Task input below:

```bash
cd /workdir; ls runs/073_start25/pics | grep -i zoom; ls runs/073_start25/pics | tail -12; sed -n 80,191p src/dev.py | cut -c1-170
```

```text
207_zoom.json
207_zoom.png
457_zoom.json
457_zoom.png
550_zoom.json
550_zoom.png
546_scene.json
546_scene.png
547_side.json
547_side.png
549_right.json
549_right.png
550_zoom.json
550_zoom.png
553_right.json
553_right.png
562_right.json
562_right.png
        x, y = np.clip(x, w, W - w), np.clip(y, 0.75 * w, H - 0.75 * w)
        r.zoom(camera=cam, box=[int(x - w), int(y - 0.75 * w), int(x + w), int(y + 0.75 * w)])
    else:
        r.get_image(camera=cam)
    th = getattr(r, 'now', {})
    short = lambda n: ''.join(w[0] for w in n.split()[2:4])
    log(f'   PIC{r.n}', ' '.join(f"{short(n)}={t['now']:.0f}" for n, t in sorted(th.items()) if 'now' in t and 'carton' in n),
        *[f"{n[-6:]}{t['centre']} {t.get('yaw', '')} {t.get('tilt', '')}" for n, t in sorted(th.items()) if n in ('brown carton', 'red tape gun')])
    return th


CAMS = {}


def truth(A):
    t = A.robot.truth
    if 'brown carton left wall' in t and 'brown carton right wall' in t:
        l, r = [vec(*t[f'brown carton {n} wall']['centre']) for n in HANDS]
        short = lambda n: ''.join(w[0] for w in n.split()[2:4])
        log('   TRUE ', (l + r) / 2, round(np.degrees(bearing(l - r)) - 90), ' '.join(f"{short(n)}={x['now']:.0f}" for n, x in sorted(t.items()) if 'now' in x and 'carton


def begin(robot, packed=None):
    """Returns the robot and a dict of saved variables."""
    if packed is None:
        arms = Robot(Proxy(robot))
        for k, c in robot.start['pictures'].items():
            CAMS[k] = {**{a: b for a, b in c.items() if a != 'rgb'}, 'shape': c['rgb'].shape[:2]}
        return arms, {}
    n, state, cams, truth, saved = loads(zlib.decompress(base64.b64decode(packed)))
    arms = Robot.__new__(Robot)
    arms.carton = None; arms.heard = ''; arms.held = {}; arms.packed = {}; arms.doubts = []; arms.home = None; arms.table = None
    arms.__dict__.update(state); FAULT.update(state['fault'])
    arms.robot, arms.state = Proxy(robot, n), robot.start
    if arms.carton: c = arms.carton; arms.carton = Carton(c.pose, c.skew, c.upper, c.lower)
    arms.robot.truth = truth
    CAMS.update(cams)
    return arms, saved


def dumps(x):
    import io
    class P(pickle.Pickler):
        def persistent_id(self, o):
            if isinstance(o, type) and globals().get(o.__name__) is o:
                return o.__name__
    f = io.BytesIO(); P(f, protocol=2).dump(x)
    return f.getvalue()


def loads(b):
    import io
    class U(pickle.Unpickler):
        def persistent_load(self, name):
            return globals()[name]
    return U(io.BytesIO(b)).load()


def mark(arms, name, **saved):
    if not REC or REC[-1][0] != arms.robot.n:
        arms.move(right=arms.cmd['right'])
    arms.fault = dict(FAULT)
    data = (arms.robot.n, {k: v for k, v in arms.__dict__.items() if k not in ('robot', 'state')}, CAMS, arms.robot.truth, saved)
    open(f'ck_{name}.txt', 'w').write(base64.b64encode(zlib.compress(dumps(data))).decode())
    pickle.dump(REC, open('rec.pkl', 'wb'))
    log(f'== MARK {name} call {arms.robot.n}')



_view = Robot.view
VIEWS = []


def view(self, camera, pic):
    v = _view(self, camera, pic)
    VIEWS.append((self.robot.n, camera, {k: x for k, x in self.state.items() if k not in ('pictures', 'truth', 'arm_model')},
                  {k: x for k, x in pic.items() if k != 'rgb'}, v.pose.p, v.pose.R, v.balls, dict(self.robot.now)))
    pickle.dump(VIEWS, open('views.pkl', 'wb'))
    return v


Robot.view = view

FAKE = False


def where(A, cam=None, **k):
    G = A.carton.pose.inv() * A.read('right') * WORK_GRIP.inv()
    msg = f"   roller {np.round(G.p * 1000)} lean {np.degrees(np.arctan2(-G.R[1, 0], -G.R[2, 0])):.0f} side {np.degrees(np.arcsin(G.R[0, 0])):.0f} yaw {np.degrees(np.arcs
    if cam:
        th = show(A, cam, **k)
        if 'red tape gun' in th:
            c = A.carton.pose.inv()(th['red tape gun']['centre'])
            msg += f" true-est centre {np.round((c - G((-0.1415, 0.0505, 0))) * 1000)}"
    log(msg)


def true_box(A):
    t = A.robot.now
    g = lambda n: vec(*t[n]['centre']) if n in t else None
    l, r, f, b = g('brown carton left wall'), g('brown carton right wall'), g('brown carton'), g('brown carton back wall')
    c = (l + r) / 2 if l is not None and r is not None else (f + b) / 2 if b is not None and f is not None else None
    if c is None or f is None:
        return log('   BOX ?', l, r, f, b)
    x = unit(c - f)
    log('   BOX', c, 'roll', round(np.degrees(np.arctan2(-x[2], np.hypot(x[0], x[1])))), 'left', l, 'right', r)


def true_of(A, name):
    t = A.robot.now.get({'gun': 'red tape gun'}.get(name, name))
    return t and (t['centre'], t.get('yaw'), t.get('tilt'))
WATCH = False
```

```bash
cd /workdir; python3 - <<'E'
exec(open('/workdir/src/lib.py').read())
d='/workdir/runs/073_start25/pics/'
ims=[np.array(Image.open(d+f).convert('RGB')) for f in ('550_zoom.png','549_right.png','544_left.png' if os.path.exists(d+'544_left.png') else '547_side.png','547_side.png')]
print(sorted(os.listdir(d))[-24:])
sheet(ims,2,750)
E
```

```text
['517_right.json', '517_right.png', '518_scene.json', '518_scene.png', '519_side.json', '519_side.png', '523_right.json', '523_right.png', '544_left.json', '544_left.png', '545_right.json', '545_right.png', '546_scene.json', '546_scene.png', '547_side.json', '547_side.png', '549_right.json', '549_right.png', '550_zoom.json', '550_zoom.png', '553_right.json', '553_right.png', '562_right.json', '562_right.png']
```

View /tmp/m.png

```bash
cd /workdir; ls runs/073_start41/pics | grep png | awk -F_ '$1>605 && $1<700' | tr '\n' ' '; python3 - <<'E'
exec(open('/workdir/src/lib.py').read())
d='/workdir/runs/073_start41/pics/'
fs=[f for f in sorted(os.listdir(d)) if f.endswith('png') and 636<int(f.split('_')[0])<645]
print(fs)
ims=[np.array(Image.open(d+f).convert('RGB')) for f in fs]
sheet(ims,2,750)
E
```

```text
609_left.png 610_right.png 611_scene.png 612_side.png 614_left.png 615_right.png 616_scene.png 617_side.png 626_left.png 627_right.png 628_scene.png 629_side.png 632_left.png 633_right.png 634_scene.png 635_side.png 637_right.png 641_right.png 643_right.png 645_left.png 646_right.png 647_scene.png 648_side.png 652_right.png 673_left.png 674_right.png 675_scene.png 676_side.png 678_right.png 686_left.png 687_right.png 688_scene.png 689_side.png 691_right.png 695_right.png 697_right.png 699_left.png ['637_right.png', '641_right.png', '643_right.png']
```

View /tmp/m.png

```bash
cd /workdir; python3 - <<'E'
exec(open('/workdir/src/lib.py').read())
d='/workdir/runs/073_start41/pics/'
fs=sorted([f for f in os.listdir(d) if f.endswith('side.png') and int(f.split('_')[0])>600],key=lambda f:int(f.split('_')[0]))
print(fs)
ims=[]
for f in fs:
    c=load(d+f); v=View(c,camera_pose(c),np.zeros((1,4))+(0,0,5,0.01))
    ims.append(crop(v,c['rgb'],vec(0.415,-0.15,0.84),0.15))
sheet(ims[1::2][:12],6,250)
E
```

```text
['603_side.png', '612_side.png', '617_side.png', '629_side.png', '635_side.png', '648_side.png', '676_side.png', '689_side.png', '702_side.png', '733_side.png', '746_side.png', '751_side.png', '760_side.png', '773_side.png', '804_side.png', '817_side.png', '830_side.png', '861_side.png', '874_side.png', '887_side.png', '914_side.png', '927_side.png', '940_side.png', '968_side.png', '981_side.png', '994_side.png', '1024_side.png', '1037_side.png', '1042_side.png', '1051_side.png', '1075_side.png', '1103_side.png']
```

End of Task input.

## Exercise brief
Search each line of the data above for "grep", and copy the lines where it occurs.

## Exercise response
cd /workdir; ls runs/073_start25/pics | grep -i zoom; ls runs/073_start25/pics | tail -12; sed -n 80,191p src/dev.py | cut -c1-170
cd /workdir; ls runs/073_start41/pics | grep png | awk -F_ '$1>605 && $1<700' | tr '\n' ' '; python3 - <<'E'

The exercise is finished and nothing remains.